Is calamansi known by other names?
Calamansi is the Anglicized version of kalamansi, the Filipino name for the fruit. Another local name for the fruit is kalamunding from which calamondin was derived. When Andrew Zimmern traveled to the Philippines more than a decade ago to shoot an episode of Bizarre Foods, he referred to calamansi as calamondin, a name used during the American colonial period.
The word calamondin is hardly ever used in the Philippines today. But in countries where calamansi extract is imported from the Philippines, other names include Philippine lime and Philippine lemon.
What does calamansi look, taste and smell like?
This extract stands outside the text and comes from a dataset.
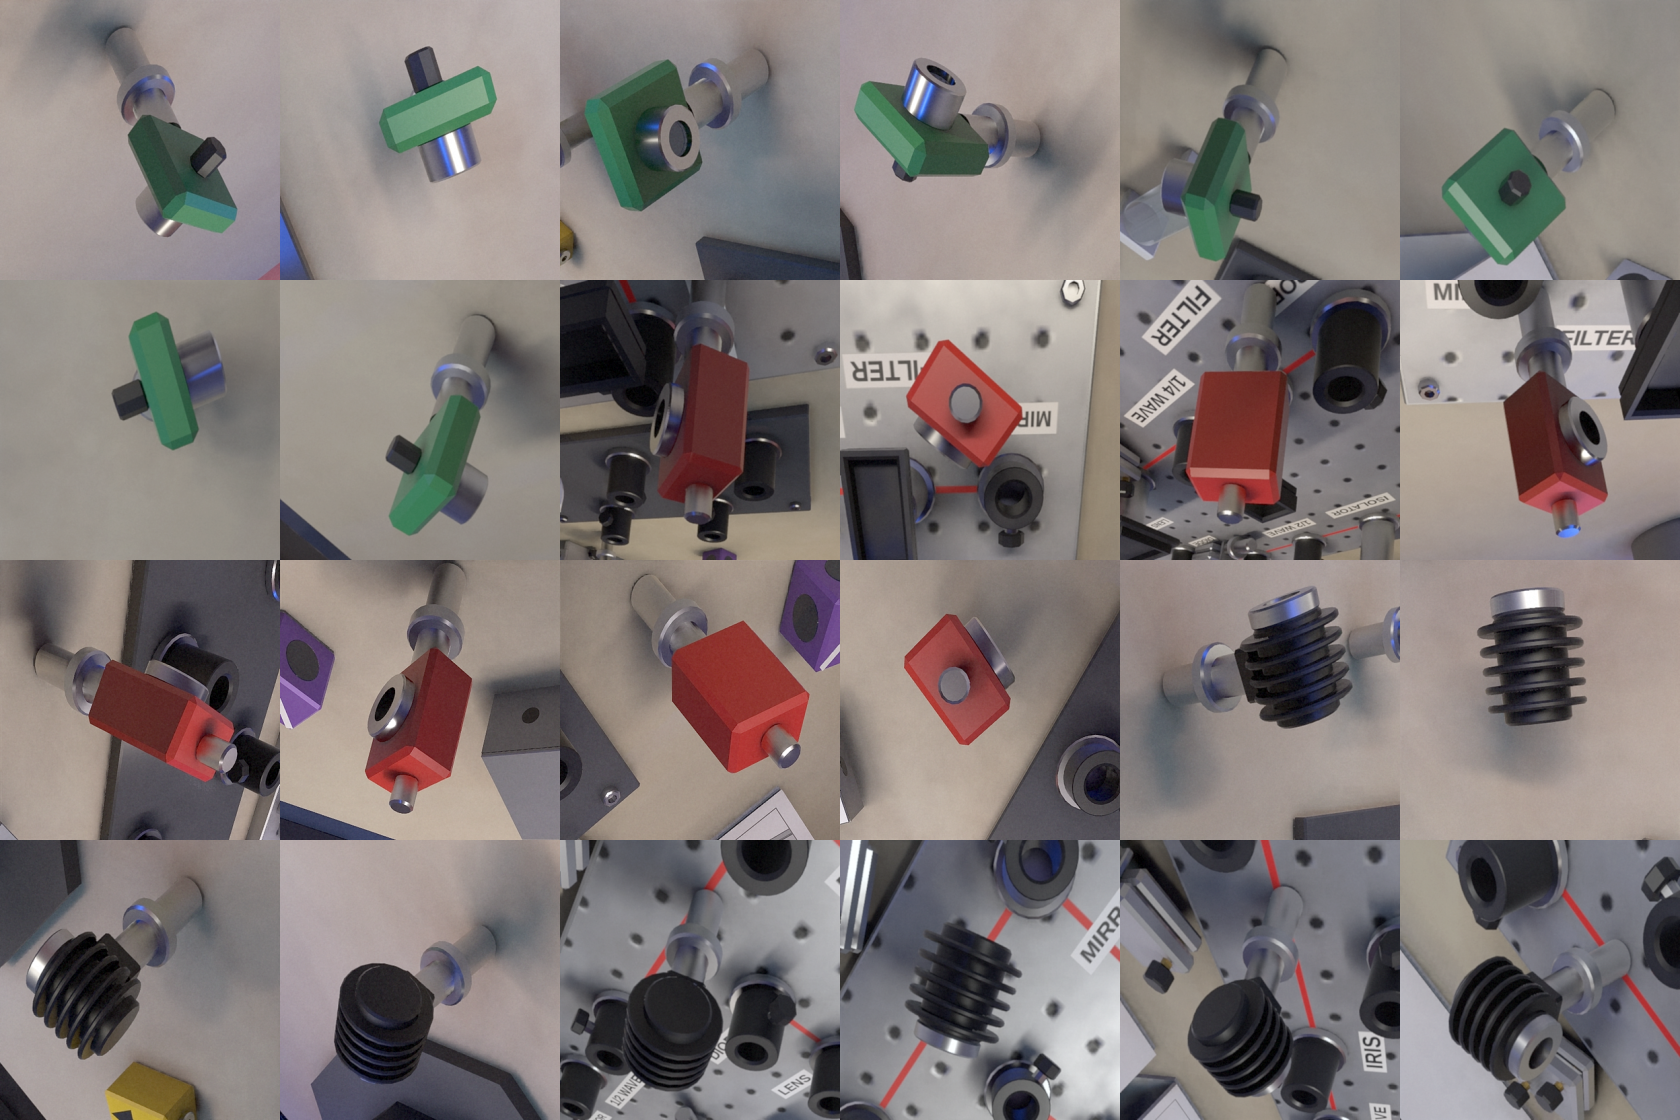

Calamansi is a shrub that rarely grows taller than six feet. The calamansi flowers closely resemble the flowers of lime and kaffir lime.
Calamansi is a small fruit the diameter ranging from an less than an inch to almost two inches. Before ripening, the skin is green and sometimes bumpy. When allowed to mature, the color turns a deep orange. Unless grown as ornament (it is grown as an ornamental plant in some parts of the works including Florida), calamansi is harvested before it ripens. That’s the ideal stage to get juice with the perfect tang.
The skin of the calamansi, so thin that the fruits have to be picked by hand lest the skin breaks, covers a golden pulp. The juice is the same color, golden to yellow orange, more tart than lemon juice but not as aromartic as lime juice.
How is calamansi used in cooking?
The skin is very thin and difficult to grate to get zest. The juice is the truly important part of the calamansi. To extract the juice, the fruit is cut into halves and squeezed. It is used as preservative, seasoning, dipping and for making hot and cold drinks.